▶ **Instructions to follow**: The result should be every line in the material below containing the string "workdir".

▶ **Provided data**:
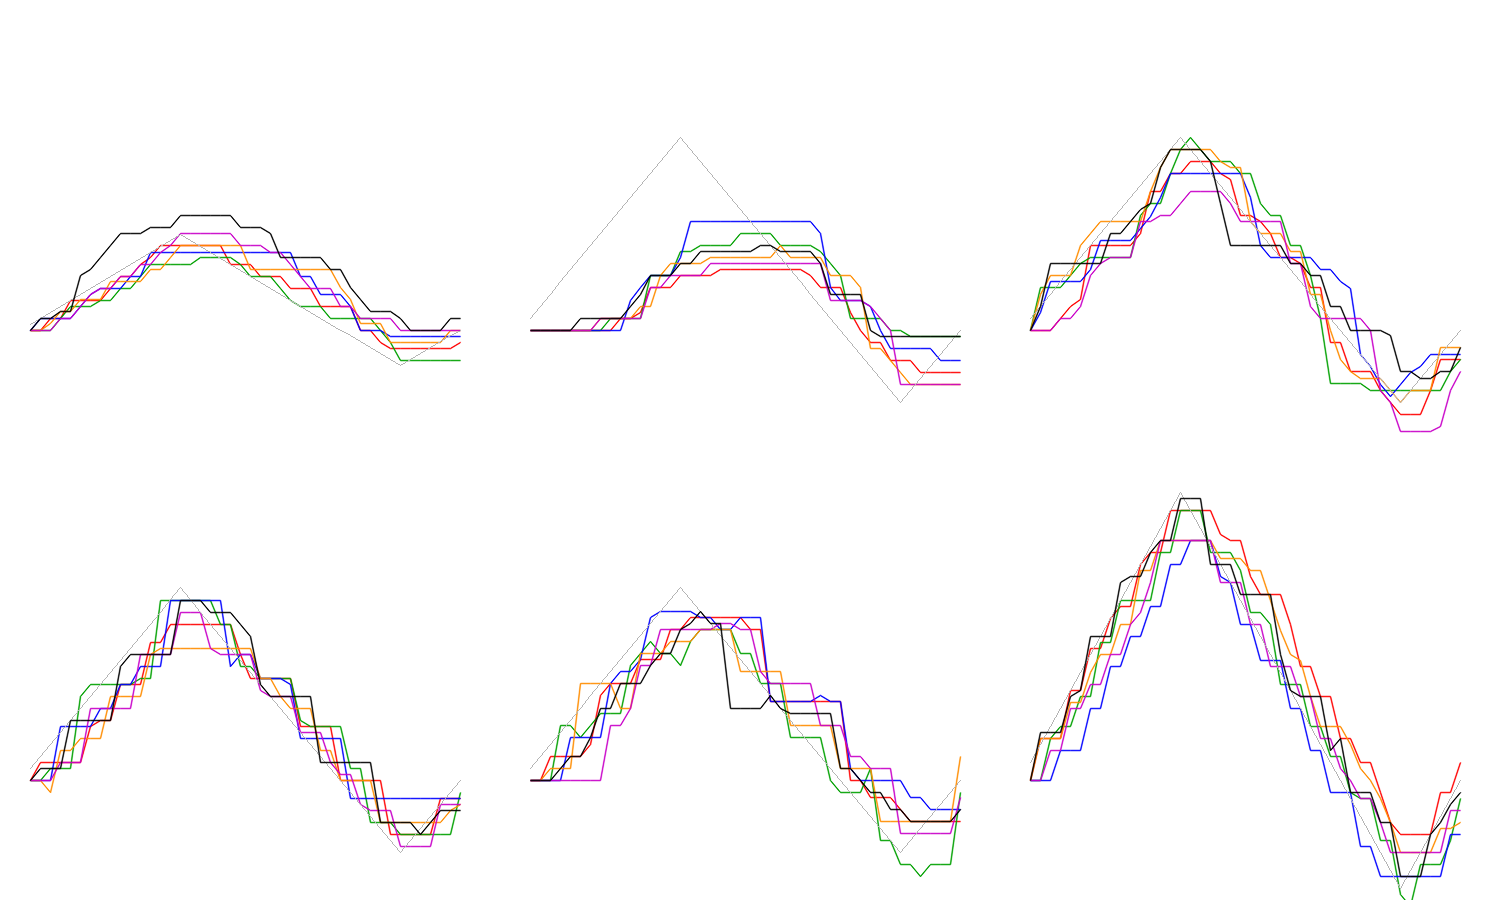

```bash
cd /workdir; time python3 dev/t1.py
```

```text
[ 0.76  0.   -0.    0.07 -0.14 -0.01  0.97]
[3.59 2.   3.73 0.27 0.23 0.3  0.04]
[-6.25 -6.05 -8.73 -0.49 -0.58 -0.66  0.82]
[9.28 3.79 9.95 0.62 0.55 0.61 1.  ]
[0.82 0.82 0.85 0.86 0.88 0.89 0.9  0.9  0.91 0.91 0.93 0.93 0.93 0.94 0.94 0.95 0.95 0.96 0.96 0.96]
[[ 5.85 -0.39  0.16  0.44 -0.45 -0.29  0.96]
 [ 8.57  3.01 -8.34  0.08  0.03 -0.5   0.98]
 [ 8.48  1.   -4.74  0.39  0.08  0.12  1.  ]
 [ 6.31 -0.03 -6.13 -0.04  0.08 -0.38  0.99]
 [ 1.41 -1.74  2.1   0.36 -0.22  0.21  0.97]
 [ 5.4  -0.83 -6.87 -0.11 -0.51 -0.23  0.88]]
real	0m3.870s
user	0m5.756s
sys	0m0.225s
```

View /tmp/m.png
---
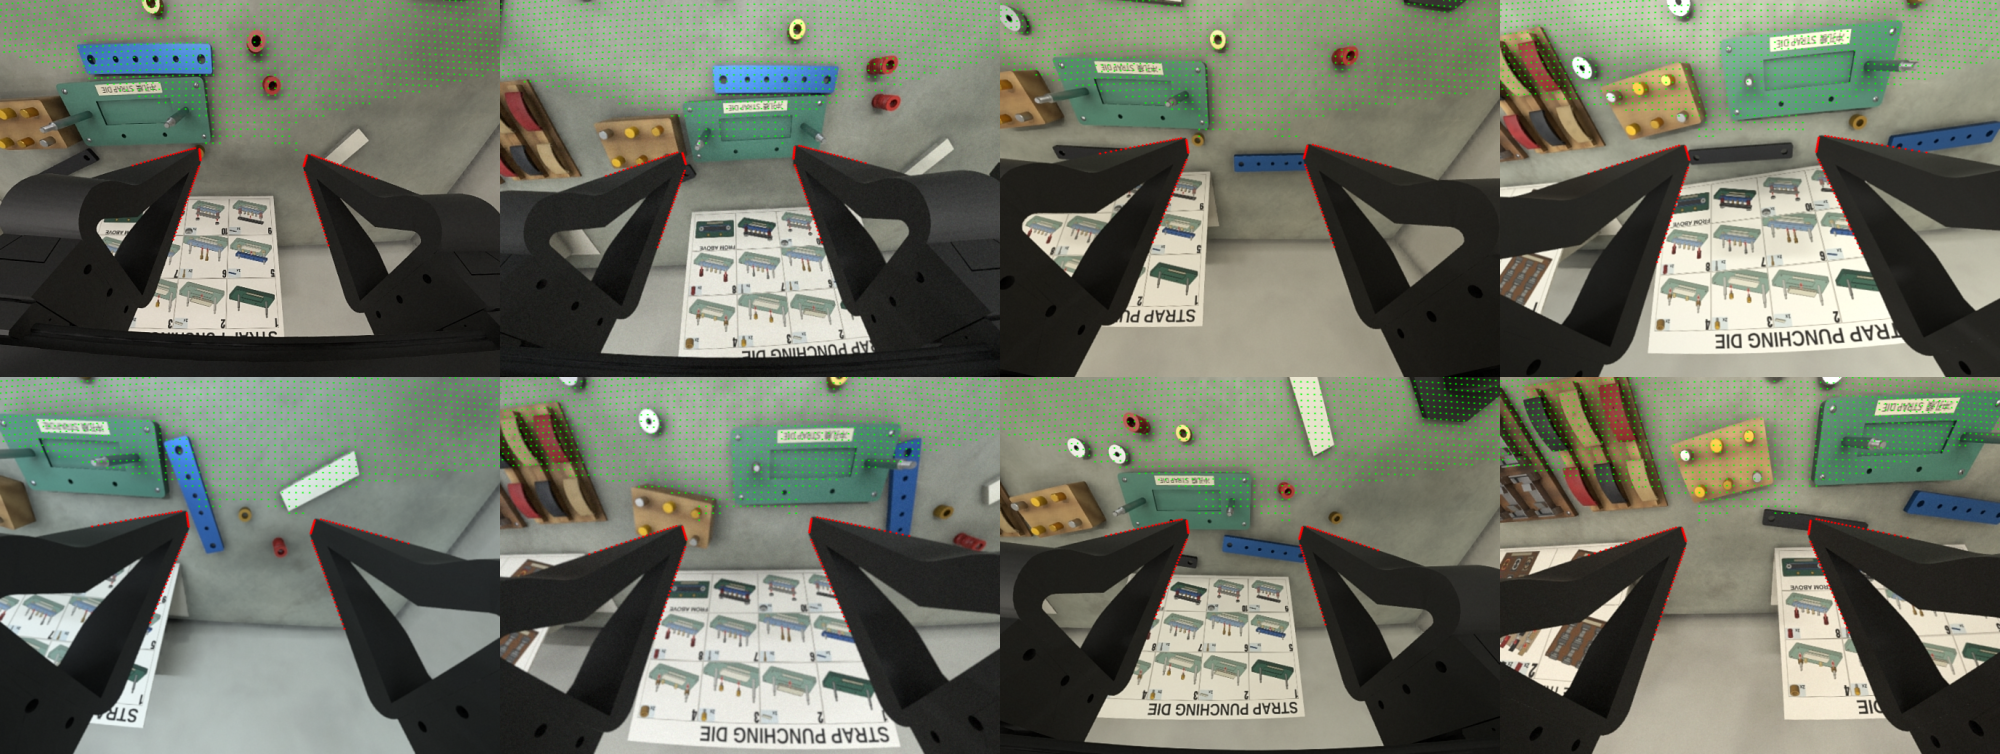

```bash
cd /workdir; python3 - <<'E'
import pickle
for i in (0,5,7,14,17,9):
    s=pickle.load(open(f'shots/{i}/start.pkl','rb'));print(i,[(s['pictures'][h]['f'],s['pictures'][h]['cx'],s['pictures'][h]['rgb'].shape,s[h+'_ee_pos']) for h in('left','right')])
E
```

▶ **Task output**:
cd /workdir; time python3 dev/t1.py
cd /workdir; python3 - <<'E'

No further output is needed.